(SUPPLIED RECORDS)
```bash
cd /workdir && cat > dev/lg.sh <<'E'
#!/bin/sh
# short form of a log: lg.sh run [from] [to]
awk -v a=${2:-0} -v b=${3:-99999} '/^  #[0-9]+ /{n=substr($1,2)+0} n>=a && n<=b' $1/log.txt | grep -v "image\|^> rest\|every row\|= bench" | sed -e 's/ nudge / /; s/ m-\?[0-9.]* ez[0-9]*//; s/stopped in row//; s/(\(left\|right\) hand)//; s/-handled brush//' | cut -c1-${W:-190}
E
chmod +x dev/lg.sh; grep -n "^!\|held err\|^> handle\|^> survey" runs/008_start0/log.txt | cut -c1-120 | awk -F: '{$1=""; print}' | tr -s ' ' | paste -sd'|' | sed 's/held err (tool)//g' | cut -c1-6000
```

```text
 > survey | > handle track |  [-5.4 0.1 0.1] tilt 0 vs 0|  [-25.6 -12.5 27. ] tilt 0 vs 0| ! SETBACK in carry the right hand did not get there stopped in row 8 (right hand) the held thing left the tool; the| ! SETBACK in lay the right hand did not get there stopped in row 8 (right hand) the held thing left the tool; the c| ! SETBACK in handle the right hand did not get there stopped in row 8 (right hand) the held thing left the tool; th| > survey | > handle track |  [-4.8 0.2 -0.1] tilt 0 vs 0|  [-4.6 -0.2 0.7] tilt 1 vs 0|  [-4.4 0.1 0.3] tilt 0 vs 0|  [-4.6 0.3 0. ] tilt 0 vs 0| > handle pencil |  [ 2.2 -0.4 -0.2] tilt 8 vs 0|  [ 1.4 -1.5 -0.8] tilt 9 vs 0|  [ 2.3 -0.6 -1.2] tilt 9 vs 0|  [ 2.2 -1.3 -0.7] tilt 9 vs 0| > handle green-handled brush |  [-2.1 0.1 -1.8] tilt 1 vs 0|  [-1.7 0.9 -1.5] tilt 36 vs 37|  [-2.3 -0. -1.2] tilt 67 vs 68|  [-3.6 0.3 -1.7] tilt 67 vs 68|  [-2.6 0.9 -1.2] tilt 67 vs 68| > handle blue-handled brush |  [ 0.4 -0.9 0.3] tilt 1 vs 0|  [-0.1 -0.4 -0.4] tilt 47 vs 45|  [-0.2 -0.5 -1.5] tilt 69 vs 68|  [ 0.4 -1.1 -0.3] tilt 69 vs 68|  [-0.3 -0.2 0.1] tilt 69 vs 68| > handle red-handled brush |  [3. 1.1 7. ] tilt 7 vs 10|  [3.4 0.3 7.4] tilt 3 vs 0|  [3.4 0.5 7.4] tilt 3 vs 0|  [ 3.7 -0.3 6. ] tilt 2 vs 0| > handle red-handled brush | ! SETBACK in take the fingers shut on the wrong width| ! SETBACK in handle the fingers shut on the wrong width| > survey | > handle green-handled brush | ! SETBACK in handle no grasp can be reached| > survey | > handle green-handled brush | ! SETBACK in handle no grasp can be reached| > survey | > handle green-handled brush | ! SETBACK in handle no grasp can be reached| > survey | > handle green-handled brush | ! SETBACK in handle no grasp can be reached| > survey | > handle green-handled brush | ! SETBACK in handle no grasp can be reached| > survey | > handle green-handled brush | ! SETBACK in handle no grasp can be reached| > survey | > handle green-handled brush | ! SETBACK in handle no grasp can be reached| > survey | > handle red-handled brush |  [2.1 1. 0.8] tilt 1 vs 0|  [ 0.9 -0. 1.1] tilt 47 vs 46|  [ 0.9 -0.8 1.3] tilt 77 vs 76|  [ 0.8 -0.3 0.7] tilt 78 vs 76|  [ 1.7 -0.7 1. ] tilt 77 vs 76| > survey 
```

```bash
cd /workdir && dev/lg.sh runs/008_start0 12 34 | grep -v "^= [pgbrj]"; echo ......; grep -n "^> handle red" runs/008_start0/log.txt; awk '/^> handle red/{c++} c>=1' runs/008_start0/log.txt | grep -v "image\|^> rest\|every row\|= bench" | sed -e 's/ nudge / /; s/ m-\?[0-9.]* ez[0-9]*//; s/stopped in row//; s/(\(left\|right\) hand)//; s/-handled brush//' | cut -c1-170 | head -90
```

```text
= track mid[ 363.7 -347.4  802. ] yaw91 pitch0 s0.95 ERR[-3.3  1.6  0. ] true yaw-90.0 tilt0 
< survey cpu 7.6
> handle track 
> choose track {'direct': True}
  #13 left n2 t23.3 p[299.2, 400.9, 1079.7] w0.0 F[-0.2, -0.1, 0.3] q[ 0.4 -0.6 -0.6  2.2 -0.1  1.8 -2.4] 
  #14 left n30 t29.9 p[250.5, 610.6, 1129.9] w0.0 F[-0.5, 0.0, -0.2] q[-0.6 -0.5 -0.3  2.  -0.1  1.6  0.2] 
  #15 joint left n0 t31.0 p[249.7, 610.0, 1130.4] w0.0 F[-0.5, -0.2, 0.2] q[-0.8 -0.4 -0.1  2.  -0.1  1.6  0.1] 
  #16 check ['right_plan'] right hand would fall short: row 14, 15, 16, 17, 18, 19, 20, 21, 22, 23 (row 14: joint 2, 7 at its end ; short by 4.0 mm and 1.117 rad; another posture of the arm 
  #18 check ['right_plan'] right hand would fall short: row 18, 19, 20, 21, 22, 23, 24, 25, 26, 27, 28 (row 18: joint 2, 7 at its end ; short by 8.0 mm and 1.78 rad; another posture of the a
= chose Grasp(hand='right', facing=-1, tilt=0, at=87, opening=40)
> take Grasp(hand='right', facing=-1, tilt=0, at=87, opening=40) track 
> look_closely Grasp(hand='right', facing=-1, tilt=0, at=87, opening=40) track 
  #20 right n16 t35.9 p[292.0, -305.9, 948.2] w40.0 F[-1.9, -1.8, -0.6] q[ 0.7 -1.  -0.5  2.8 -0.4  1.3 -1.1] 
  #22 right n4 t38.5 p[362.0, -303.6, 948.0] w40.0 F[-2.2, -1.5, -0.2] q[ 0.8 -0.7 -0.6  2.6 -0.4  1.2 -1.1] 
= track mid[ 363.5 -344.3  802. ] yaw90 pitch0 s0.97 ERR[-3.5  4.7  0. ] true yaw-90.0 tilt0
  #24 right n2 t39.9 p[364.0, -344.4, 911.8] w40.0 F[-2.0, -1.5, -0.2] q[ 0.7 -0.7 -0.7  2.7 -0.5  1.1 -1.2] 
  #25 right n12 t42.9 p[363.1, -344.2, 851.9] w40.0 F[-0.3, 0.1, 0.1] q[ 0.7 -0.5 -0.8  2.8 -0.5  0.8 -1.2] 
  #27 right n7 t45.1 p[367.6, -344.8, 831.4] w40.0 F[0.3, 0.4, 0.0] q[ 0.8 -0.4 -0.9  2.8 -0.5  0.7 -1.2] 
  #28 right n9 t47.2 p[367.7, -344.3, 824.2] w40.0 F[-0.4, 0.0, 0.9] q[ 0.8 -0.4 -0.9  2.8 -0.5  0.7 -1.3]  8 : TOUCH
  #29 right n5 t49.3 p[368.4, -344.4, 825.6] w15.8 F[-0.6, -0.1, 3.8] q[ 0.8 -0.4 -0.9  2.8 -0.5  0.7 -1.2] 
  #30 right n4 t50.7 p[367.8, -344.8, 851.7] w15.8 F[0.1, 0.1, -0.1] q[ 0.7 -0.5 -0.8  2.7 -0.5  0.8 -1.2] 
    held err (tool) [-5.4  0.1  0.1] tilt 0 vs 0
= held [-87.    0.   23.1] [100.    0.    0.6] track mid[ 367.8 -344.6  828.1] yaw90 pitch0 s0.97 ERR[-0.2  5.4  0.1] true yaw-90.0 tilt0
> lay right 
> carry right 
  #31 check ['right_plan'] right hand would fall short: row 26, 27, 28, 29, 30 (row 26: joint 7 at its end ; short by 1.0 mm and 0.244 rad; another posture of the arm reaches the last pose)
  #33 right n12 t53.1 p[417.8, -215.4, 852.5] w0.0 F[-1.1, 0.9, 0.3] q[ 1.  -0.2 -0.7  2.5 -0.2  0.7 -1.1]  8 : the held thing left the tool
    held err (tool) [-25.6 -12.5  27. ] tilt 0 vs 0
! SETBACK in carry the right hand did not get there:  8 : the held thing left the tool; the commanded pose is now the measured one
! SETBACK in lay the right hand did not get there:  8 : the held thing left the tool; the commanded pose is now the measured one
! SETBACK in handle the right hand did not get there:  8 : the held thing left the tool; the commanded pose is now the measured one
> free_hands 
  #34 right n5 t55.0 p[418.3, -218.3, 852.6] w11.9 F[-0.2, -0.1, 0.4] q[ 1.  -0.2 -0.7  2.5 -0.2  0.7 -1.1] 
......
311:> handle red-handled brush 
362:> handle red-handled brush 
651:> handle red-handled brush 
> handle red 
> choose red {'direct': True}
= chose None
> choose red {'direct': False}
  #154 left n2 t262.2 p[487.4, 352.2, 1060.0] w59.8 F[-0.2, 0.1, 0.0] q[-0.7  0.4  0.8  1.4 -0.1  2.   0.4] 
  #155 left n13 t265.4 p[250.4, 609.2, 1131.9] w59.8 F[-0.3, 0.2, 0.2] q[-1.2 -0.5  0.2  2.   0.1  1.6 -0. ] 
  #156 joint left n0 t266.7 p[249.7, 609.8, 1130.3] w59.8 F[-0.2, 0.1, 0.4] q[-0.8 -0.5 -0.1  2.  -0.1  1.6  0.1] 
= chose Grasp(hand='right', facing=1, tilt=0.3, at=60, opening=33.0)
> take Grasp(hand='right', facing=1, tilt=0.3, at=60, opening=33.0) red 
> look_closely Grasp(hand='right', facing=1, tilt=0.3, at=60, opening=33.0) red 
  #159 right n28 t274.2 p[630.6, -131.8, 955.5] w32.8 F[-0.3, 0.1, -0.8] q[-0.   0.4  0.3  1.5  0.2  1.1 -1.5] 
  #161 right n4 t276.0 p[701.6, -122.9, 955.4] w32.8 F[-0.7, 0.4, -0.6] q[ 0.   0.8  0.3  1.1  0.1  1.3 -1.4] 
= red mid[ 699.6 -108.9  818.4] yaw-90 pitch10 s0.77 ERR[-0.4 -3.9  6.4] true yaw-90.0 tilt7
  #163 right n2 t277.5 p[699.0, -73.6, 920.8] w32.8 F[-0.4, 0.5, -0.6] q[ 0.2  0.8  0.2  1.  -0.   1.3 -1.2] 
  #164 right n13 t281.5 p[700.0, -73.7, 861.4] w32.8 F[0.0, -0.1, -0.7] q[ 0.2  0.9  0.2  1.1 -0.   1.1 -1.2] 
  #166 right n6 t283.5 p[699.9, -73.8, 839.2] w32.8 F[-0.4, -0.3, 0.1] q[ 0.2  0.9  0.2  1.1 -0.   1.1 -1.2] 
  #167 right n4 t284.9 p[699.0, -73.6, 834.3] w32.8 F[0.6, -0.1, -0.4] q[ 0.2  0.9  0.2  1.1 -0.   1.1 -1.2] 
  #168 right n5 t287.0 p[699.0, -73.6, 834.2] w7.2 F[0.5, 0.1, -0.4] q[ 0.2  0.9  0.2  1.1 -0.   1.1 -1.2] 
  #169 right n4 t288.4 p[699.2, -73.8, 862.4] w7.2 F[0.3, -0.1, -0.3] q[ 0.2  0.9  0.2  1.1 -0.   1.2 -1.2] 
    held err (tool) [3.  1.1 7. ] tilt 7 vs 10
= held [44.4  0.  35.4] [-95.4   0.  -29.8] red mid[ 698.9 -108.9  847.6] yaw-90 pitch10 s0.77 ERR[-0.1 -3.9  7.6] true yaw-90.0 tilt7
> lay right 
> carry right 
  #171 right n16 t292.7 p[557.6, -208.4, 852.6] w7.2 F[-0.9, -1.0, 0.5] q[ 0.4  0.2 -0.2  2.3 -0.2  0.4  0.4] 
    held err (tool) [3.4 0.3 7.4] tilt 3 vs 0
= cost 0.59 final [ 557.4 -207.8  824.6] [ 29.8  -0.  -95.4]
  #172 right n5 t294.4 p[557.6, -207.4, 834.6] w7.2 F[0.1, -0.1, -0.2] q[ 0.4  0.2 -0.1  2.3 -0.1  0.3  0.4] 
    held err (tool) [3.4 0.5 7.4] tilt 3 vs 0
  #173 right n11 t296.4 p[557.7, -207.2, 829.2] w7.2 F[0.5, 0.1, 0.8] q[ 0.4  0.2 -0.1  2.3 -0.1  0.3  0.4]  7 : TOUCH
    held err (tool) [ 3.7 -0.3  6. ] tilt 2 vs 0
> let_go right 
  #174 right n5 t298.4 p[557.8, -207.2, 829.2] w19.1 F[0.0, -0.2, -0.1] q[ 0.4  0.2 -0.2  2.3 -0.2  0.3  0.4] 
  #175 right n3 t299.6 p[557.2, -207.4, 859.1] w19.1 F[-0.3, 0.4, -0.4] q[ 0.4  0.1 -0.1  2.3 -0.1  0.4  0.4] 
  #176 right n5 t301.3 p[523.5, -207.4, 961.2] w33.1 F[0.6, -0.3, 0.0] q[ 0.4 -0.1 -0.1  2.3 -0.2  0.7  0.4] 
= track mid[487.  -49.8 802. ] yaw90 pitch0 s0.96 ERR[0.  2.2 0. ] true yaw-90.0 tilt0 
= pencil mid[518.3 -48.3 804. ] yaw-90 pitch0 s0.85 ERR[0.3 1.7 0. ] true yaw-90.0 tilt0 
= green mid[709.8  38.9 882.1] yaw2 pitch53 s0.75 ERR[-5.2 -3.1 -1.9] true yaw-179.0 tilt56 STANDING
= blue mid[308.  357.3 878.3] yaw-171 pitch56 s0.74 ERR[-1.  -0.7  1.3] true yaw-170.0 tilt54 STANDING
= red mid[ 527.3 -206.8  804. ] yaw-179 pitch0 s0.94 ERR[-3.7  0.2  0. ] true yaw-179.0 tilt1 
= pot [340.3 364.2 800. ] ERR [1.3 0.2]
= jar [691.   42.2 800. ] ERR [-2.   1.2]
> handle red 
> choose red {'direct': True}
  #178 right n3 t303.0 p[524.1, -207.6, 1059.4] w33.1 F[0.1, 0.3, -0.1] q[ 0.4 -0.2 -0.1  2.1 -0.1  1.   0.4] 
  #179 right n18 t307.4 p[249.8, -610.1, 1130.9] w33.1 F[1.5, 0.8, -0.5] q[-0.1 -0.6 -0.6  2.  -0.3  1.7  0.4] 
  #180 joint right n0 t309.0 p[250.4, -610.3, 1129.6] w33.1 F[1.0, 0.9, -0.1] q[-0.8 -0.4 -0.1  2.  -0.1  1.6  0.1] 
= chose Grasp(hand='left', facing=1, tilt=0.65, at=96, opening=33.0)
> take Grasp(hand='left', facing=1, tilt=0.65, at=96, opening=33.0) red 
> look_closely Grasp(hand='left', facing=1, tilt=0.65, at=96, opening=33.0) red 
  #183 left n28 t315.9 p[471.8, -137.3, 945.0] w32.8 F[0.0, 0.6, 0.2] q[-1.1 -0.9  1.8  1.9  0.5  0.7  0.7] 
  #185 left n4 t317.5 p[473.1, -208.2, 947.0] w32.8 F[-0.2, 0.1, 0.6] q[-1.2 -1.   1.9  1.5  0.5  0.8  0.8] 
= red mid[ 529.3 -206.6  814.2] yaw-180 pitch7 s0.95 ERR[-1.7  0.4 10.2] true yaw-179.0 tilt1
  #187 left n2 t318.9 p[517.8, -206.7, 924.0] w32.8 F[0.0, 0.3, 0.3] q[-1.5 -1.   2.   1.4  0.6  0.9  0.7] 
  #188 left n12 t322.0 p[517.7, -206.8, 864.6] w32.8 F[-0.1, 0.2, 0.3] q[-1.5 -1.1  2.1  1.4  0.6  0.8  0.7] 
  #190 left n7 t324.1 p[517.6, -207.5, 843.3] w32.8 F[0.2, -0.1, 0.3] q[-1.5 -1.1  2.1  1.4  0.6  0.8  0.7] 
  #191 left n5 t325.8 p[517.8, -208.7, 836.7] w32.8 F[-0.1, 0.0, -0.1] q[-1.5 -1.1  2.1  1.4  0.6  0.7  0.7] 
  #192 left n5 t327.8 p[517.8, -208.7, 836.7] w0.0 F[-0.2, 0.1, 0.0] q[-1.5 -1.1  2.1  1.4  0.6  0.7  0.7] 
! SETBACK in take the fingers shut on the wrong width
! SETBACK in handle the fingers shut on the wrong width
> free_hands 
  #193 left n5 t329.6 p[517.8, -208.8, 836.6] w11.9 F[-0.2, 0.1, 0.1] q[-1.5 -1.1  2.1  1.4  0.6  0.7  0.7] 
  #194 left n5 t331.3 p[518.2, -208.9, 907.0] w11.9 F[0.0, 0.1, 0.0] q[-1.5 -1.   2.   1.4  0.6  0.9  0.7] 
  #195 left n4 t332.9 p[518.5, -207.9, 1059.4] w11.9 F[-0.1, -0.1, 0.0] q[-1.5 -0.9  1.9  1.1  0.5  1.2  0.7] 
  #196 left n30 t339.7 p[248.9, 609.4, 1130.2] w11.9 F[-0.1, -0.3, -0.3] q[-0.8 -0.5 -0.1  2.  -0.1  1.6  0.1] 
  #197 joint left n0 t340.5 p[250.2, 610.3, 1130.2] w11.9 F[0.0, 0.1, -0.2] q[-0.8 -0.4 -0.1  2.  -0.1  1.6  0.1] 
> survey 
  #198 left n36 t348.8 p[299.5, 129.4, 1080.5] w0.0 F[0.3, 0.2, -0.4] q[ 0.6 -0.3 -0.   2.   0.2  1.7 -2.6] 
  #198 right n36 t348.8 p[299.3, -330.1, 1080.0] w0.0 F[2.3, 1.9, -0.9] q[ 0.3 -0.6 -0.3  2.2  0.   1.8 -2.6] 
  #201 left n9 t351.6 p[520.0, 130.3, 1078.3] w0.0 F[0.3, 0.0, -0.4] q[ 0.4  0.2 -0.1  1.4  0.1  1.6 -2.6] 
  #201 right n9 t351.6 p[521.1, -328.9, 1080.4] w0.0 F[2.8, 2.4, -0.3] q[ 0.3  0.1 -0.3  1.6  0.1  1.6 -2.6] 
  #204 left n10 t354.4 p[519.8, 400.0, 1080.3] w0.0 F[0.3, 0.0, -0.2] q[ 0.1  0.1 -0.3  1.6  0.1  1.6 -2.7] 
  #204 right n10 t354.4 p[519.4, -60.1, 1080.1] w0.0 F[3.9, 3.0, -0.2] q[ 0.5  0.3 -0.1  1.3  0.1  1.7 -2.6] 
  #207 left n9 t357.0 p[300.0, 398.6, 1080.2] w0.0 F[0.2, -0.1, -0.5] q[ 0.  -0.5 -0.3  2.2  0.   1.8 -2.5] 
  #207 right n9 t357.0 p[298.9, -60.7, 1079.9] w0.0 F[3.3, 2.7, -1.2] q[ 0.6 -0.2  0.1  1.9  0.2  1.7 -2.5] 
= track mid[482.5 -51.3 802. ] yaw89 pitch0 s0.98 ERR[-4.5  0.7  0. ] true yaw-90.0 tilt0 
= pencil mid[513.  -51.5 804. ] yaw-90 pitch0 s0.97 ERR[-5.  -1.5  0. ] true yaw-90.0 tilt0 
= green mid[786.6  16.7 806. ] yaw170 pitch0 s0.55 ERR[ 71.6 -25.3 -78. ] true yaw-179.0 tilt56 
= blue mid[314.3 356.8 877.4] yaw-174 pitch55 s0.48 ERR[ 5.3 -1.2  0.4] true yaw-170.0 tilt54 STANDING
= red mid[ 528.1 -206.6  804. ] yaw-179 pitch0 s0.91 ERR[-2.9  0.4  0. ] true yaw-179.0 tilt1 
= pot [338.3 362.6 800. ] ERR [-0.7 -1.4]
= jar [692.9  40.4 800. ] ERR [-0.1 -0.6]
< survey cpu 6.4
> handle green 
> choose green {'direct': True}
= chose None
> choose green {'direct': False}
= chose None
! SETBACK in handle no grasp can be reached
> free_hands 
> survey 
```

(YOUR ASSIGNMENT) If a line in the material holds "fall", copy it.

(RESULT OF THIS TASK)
  #16 check ['right_plan'] right hand would fall short: row 14, 15, 16, 17, 18, 19, 20, 21, 22, 23 (row 14: joint 2, 7 at its end ; short by 4.0 mm and 1.117 rad; another posture of the arm 
  #18 check ['right_plan'] right hand would fall short: row 18, 19, 20, 21, 22, 23, 24, 25, 26, 27, 28 (row 18: joint 2, 7 at its end ; short by 8.0 mm and 1.78 rad; another posture of the a
  #31 check ['right_plan'] right hand would fall short: row 26, 27, 28, 29, 30 (row 26: joint 7 at its end ; short by 1.0 mm and 0.244 rad; another posture of the arm reaches the last pose)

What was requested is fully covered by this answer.